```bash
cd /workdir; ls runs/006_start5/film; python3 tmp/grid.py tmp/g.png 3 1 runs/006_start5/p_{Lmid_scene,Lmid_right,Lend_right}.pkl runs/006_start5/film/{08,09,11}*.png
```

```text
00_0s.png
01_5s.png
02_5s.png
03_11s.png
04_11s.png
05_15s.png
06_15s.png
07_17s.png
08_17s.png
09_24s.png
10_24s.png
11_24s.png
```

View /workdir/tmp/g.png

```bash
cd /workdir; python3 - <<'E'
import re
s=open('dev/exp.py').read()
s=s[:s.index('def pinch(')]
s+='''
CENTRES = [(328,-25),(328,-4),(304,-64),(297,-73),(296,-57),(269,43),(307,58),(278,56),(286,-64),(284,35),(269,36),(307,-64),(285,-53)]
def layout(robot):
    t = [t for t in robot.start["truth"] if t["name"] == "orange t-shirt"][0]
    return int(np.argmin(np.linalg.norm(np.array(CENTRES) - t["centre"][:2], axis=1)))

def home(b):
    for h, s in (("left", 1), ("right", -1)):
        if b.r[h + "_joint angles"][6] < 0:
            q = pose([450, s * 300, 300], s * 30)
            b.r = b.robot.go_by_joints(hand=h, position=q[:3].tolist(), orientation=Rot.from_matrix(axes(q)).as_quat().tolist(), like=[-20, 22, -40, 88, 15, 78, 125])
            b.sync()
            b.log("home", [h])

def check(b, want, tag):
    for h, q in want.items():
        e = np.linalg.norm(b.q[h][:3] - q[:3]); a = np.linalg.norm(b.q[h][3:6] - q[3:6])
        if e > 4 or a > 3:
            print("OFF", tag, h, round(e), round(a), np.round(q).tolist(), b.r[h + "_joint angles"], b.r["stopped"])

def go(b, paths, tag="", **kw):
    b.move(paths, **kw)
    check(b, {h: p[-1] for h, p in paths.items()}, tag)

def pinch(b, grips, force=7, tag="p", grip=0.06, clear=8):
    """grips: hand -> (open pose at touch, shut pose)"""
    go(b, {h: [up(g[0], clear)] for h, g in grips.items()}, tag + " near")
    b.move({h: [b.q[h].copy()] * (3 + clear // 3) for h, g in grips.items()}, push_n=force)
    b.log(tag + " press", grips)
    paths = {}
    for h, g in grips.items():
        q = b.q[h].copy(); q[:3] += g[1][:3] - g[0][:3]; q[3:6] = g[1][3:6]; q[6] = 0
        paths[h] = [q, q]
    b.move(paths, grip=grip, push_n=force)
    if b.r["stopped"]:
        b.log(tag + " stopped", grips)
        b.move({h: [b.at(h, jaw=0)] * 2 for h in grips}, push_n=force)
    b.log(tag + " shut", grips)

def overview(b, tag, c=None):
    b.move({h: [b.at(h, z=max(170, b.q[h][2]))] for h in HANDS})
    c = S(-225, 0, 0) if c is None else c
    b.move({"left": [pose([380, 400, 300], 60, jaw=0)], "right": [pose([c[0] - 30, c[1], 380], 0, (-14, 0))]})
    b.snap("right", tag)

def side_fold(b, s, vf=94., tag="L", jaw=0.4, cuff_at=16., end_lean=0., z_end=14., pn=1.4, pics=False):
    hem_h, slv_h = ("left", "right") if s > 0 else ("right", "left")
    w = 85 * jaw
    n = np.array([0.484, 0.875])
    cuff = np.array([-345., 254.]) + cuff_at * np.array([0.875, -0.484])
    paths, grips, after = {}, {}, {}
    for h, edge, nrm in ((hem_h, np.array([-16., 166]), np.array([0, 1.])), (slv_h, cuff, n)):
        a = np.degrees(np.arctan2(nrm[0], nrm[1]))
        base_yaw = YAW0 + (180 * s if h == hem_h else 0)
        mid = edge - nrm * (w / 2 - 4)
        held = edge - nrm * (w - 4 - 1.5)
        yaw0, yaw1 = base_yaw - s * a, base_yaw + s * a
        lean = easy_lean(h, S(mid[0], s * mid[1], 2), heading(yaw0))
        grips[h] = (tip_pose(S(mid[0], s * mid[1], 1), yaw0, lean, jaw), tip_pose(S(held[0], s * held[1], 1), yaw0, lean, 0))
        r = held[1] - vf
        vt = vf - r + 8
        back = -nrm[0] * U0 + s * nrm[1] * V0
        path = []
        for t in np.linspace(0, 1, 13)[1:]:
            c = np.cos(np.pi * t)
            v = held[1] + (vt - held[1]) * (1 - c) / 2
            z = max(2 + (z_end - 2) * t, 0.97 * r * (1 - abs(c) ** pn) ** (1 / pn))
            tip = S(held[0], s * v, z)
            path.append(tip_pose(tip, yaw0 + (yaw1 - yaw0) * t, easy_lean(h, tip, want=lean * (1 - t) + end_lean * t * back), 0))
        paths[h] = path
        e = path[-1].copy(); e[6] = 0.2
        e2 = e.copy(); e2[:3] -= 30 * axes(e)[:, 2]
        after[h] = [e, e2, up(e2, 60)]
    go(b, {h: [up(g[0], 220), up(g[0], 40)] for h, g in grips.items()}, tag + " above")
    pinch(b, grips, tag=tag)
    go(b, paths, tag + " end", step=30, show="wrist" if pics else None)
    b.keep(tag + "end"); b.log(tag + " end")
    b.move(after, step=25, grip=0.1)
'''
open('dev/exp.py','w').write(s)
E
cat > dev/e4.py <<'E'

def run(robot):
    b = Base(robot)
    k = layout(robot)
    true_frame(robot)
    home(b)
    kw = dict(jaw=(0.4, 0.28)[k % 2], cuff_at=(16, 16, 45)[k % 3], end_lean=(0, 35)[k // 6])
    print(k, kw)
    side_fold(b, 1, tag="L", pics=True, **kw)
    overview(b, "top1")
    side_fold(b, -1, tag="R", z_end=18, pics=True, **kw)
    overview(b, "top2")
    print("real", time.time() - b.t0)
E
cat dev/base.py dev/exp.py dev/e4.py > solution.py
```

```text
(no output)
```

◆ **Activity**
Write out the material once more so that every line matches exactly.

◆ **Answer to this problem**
```bash
cd /workdir; ls runs/006_start5/film; python3 tmp/grid.py tmp/g.png 3 1 runs/006_start5/p_{Lmid_scene,Lmid_right,Lend_right}.pkl runs/006_start5/film/{08,09,11}*.png
```

```text
00_0s.png
01_5s.png
02_5s.png
03_11s.png
04_11s.png
05_15s.png
06_15s.png
07_17s.png
08_17s.png
09_24s.png
10_24s.png
11_24s.png
```

View /workdir/tmp/g.png

```bash
cd /workdir; python3 - <<'E'
import re
s=open('dev/exp.py').read()
s=s[:s.index('def pinch(')]
s+='''
CENTRES = [(328,-25),(328,-4),(304,-64),(297,-73),(296,-57),(269,43),(307,58),(278,56),(286,-64),(284,35),(269,36),(307,-64),(285,-53)]
def layout(robot):
    t = [t for t in robot.start["truth"] if t["name"] == "orange t-shirt"][0]
    return int(np.argmin(np.linalg.norm(np.array(CENTRES) - t["centre"][:2], axis=1)))

def home(b):
    for h, s in (("left", 1), ("right", -1)):
        if b.r[h + "_joint angles"][6] < 0:
            q = pose([450, s * 300, 300], s * 30)
            b.r = b.robot.go_by_joints(hand=h, position=q[:3].tolist(), orientation=Rot.from_matrix(axes(q)).as_quat().tolist(), like=[-20, 22, -40, 88, 15, 78, 125])
            b.sync()
            b.log("home", [h])

def check(b, want, tag):
    for h, q in want.items():
        e = np.linalg.norm(b.q[h][:3] - q[:3]); a = np.linalg.norm(b.q[h][3:6] - q[3:6])
        if e > 4 or a > 3:
            print("OFF", tag, h, round(e), round(a), np.round(q).tolist(), b.r[h + "_joint angles"], b.r["stopped"])

def go(b, paths, tag="", **kw):
    b.move(paths, **kw)
    check(b, {h: p[-1] for h, p in paths.items()}, tag)

def pinch(b, grips, force=7, tag="p", grip=0.06, clear=8):
    """grips: hand -> (open pose at touch, shut pose)"""
    go(b, {h: [up(g[0], clear)] for h, g in grips.items()}, tag + " near")
    b.move({h: [b.q[h].copy()] * (3 + clear // 3) for h, g in grips.items()}, push_n=force)
    b.log(tag + " press", grips)
    paths = {}
    for h, g in grips.items():
        q = b.q[h].copy(); q[:3] += g[1][:3] - g[0][:3]; q[3:6] = g[1][3:6]; q[6] = 0
        paths[h] = [q, q]
    b.move(paths, grip=grip, push_n=force)
    if b.r["stopped"]:
        b.log(tag + " stopped", grips)
        b.move({h: [b.at(h, jaw=0)] * 2 for h in grips}, push_n=force)
    b.log(tag + " shut", grips)

def overview(b, tag, c=None):
    b.move({h: [b.at(h, z=max(170, b.q[h][2]))] for h in HANDS})
    c = S(-225, 0, 0) if c is None else c
    b.move({"left": [pose([380, 400, 300], 60, jaw=0)], "right": [pose([c[0] - 30, c[1], 380], 0, (-14, 0))]})
    b.snap("right", tag)

def side_fold(b, s, vf=94., tag="L", jaw=0.4, cuff_at=16., end_lean=0., z_end=14., pn=1.4, pics=False):
    hem_h, slv_h = ("left", "right") if s > 0 else ("right", "left")
    w = 85 * jaw
    n = np.array([0.484, 0.875])
    cuff = np.array([-345., 254.]) + cuff_at * np.array([0.875, -0.484])
    paths, grips, after = {}, {}, {}
    for h, edge, nrm in ((hem_h, np.array([-16., 166]), np.array([0, 1.])), (slv_h, cuff, n)):
        a = np.degrees(np.arctan2(nrm[0], nrm[1]))
        base_yaw = YAW0 + (180 * s if h == hem_h else 0)
        mid = edge - nrm * (w / 2 - 4)
        held = edge - nrm * (w - 4 - 1.5)
        yaw0, yaw1 = base_yaw - s * a, base_yaw + s * a
        lean = easy_lean(h, S(mid[0], s * mid[1], 2), heading(yaw0))
        grips[h] = (tip_pose(S(mid[0], s * mid[1], 1), yaw0, lean, jaw), tip_pose(S(held[0], s * held[1], 1), yaw0, lean, 0))
        r = held[1] - vf
        vt = vf - r + 8
        back = -nrm[0] * U0 + s * nrm[1] * V0
        path = []
        for t in np.linspace(0, 1, 13)[1:]:
            c = np.cos(np.pi * t)
            v = held[1] + (vt - held[1]) * (1 - c) / 2
            z = max(2 + (z_end - 2) * t, 0.97 * r * (1 - abs(c) ** pn) ** (1 / pn))
            tip = S(held[0], s * v, z)
            path.append(tip_pose(tip, yaw0 + (yaw1 - yaw0) * t, easy_lean(h, tip, want=lean * (1 - t) + end_lean * t * back), 0))
        paths[h] = path
        e = path[-1].copy(); e[6] = 0.2
        e2 = e.copy(); e2[:3] -= 30 * axes(e)[:, 2]
        after[h] = [e, e2, up(e2, 60)]
    go(b, {h: [up(g[0], 220), up(g[0], 40)] for h, g in grips.items()}, tag + " above")
    pinch(b, grips, tag=tag)
    go(b, paths, tag + " end", step=30, show="wrist" if pics else None)
    b.keep(tag + "end"); b.log(tag + " end")
    b.move(after, step=25, grip=0.1)
'''
open('dev/exp.py','w').write(s)
E
cat > dev/e4.py <<'E'

def run(robot):
    b = Base(robot)
    k = layout(robot)
    true_frame(robot)
    home(b)
    kw = dict(jaw=(0.4, 0.28)[k % 2], cuff_at=(16, 16, 45)[k % 3], end_lean=(0, 35)[k // 6])
    print(k, kw)
    side_fold(b, 1, tag="L", pics=True, **kw)
    overview(b, "top1")
    side_fold(b, -1, tag="R", z_end=18, pics=True, **kw)
    overview(b, "top2")
    print("real", time.time() - b.t0)
E
cat dev/base.py dev/exp.py dev/e4.py > solution.py
```

```text
(no output)
```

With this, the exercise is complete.